I remember the first time I met Dotty*. She called our office pleading for assistance — could someone please come over and help her husband with his printer, please! It was Dotty's birthday and her husband was trying to print out the menu to her favorite restaurant so she could choose what to order for the celebratory takeout that night. "Bless his heart. But he's driving me crazy trying to fix the damn thing — it's probably his fiddling that broke the printer in the first place!" We assured Dotty we'd be there soon, no worries. I started frantically Googling how to fix a broken printer, already knowing my only contribution would be "Did you try unplugging it?" Oh well.


Dotty met us in the garage with a roll of her eyes. "Oh thank you so much for coming. Lord help us! What a mess." We followed her inside to find her husband, Tom*, in the office. His top half was hidden behind the desk as he tinkered with the plugs in the back of the printer. They bantered with each other playfully while we finally got the printer working.


A few months later Dotty called again, this time asking if I could help with a project on her computer. We met up and she pulled out her massive, outdated Macbook. She opened the heavy laptop and I audibly gasped. "Oh, Dotty! Wow… I've never... seen so many files on someone's desktop!" She looked at me blankly. "I have no idea what that means. But can you help me? This thing has been so slow and I can't get my work done. And I need to finish by Christmas!" I was about to ask what she meant by "work" and "finish" but got my answer as soon as we clicked on the first file. Each of the hundreds of documents saved on her desktop was a story. About her life. That she'd written. Dotty had penned hundreds of short memoirs, and as I opened one after the other I was blown away by her stories. Her writing. Her life. Her.

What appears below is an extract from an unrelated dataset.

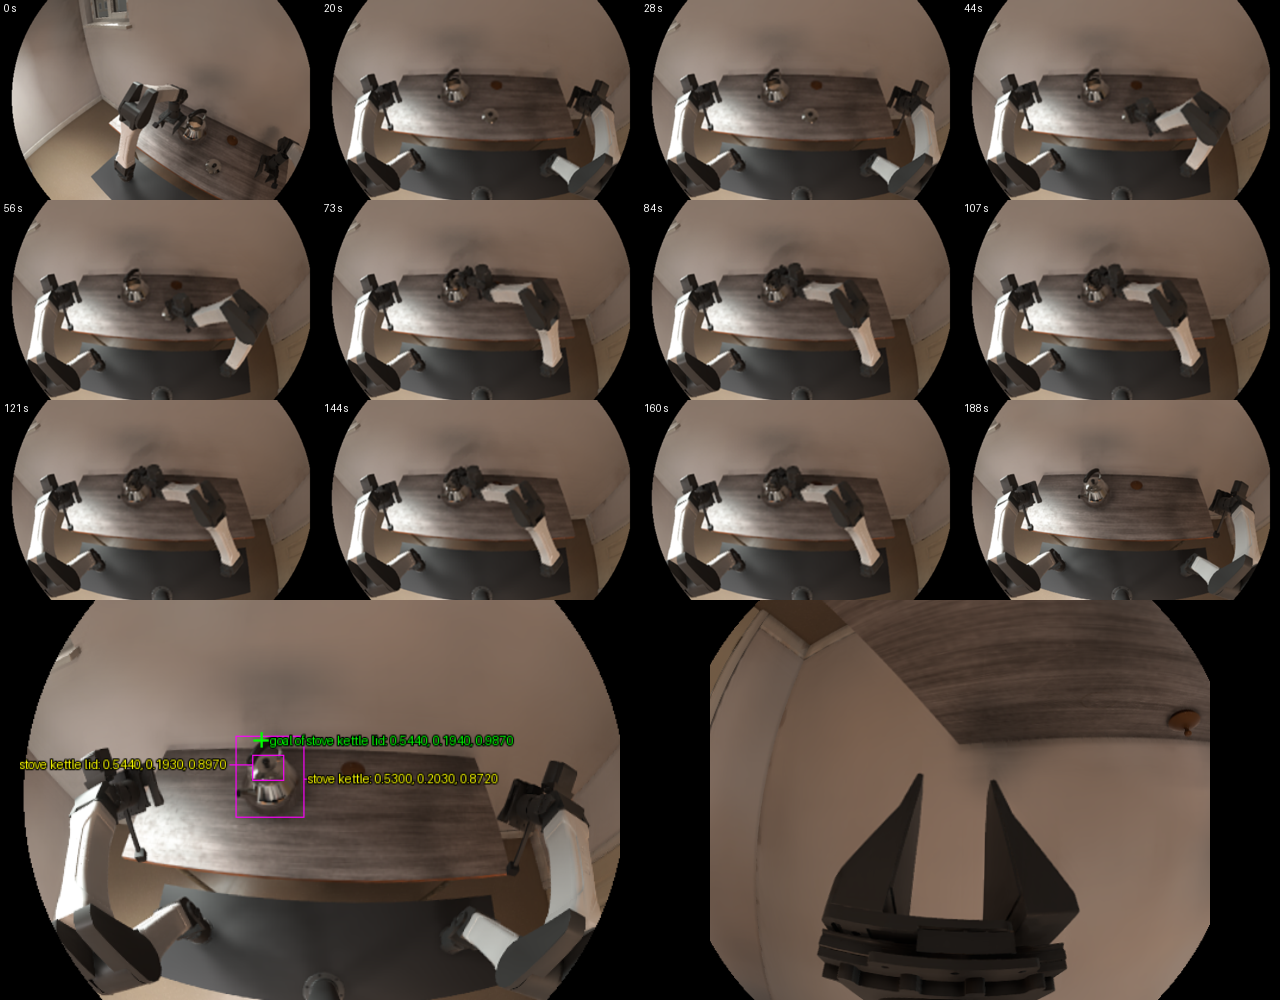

Dotty and I got to be really close friends. We met almost weekly to work on organizing her memoirs — she wanted them cleaned up in time to print for Christmas gifts. Sometimes we'd work on the files, sometimes we'd swap stories… a lot of the time we'd recap the exact thing I'd shown her just the week before. Every time she'd take meticulous notes by hand on what I was teaching her; every time we'd look for last week's notes only to find they'd gone mysteriously missing. Then Dotty joined my Sign Language group. Every Tuesday morning, about 12 olders and myself gathered to learn ASL together. Each week, Dotty arrived promptly at 10:30 and dressed to perfection as always: knee-length pencil skirt with matching sweater set and complimentary jewelry, perfectly styled hair, coral lipstick applied flawlessly. Every week she'd sit in the chair second closest to the door and follow along with the signs, making sure everyone fingerspelled her name correctly — ending with a "y" and not "ie."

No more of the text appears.